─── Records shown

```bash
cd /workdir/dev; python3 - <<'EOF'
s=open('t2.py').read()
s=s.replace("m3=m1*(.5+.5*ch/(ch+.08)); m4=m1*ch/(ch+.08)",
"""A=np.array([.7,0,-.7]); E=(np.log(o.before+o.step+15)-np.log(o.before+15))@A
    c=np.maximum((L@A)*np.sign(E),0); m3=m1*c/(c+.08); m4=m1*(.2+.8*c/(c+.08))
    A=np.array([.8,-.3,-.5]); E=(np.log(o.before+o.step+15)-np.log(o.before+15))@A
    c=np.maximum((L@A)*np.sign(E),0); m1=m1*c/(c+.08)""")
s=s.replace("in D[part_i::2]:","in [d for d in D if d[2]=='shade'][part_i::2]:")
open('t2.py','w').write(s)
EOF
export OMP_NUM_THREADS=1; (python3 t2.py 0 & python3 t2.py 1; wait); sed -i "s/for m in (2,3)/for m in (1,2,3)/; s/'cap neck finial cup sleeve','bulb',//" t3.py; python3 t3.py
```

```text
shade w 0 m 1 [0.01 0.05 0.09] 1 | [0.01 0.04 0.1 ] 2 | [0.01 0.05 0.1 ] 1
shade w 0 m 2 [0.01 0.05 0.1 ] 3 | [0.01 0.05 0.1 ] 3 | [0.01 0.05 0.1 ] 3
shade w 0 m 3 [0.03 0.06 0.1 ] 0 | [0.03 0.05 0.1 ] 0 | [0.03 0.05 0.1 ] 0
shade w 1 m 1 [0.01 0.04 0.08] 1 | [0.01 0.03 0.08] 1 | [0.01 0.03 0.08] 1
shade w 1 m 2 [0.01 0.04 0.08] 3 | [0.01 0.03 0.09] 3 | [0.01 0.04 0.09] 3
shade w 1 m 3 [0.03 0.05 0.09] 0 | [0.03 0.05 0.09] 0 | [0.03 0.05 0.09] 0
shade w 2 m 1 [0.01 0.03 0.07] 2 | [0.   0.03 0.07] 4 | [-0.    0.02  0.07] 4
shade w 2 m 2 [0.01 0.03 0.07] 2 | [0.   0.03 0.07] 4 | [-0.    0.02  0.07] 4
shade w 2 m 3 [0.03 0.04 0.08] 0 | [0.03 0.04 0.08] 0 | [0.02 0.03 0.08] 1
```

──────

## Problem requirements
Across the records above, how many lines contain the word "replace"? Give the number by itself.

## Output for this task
2